On Sun, 15 Mar 2009, Stavros Macrakis wrote:

The semantics of [ and [[ don't seem to be fully specified in the
Reference manual.  In particular, I can't find where the following
cases are covered:

cc <- c(1); ll <- list(1)

cc[3]
[1] NA
OK, RefMan says: If i is positive and exceeds length(x) then the
corresponding selection is NA.

dput(ll[3])
list(NULL)
? i is positive and exceeds length(x); why isn't this list(NA)?

I think some of these are because there are only NAs for character, logical, 
and the numeric types. There isn't an NA of list type.

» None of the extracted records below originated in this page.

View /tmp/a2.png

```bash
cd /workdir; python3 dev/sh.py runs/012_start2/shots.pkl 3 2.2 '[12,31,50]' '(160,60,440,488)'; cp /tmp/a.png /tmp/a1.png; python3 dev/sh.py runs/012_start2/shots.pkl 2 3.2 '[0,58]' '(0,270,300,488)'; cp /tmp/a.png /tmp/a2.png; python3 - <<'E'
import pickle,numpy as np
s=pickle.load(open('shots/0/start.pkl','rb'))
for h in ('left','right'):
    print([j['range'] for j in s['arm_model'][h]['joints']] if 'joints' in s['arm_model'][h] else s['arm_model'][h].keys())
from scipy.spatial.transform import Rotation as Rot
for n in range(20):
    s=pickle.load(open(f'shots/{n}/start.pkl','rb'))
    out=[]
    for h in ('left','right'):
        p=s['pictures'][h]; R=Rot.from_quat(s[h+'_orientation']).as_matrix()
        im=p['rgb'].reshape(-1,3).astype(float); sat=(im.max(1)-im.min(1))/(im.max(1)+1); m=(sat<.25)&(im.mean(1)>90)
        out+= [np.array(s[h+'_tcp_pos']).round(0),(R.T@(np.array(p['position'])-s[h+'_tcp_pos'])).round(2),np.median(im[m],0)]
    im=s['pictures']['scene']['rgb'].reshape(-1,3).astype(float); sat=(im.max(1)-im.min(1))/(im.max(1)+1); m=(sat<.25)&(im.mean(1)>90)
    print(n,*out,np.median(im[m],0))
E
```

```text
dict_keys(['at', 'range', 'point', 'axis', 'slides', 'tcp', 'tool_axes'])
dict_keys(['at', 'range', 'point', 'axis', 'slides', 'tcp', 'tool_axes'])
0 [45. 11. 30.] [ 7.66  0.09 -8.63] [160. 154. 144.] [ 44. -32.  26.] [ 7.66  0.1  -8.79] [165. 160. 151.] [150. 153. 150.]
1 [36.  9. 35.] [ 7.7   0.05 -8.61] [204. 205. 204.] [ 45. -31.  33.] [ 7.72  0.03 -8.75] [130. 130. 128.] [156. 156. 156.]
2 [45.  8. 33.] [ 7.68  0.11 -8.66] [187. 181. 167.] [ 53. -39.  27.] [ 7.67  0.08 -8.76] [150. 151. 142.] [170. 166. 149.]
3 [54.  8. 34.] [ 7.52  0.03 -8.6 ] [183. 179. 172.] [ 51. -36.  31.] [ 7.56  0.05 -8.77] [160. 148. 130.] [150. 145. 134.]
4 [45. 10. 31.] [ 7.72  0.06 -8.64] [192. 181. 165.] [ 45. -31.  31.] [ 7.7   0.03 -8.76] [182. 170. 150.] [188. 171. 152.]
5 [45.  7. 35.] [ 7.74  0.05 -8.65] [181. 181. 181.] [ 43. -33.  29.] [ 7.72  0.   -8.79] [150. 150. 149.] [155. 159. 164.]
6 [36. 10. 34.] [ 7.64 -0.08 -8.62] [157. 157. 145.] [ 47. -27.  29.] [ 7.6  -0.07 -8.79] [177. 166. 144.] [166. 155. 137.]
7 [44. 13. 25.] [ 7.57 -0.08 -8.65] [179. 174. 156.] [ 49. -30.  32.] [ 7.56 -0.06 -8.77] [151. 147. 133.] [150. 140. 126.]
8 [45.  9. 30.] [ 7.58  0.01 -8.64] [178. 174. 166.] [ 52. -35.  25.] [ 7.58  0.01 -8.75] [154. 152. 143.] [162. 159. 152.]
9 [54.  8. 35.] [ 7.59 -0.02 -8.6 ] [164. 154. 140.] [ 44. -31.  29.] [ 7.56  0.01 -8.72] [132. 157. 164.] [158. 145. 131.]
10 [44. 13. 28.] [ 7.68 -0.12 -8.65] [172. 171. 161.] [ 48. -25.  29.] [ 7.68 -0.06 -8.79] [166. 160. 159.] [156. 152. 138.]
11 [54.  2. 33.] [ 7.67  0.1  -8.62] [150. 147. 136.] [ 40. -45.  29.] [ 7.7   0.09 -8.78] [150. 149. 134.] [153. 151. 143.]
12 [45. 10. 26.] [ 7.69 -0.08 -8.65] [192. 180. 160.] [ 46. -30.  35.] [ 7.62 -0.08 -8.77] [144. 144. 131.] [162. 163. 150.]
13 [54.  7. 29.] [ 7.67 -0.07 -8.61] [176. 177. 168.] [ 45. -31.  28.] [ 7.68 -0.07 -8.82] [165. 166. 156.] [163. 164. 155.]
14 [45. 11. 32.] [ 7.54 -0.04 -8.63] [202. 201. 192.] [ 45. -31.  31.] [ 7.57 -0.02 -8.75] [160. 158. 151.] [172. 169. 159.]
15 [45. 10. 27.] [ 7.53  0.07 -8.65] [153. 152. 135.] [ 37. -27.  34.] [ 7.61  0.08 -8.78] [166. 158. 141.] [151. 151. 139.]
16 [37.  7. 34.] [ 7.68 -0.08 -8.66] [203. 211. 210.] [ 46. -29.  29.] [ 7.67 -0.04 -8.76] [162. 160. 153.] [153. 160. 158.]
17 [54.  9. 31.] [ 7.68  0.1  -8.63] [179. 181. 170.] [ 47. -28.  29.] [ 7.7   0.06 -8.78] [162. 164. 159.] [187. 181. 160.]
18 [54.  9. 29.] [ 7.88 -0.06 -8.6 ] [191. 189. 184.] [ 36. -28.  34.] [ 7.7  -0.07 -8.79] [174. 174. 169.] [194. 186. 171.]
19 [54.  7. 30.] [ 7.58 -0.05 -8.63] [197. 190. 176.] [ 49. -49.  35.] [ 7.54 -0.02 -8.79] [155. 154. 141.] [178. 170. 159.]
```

This one shouldn't be list(NA) - which NA would it use?  It should be some sort 
of list(_NA_list_) type, and list(NULL) is playing that role.


ll[[3]]
Error in list(1)[[3]] : subscript out of bounds
? Why does this return NA for an atomic vector, but give an error for
a generic vector?

Again, because there isn't an NA of generic vector type.

cc[[3]] <- 34; dput(cc)
c(1, NA, 34)
OK

ll[[3]] <- 34; dput(ll)
list(1, NULL, 34)
Why is second element NULL, not NA?
And why is it OK to set an undefined ll[[3]], but not to get it?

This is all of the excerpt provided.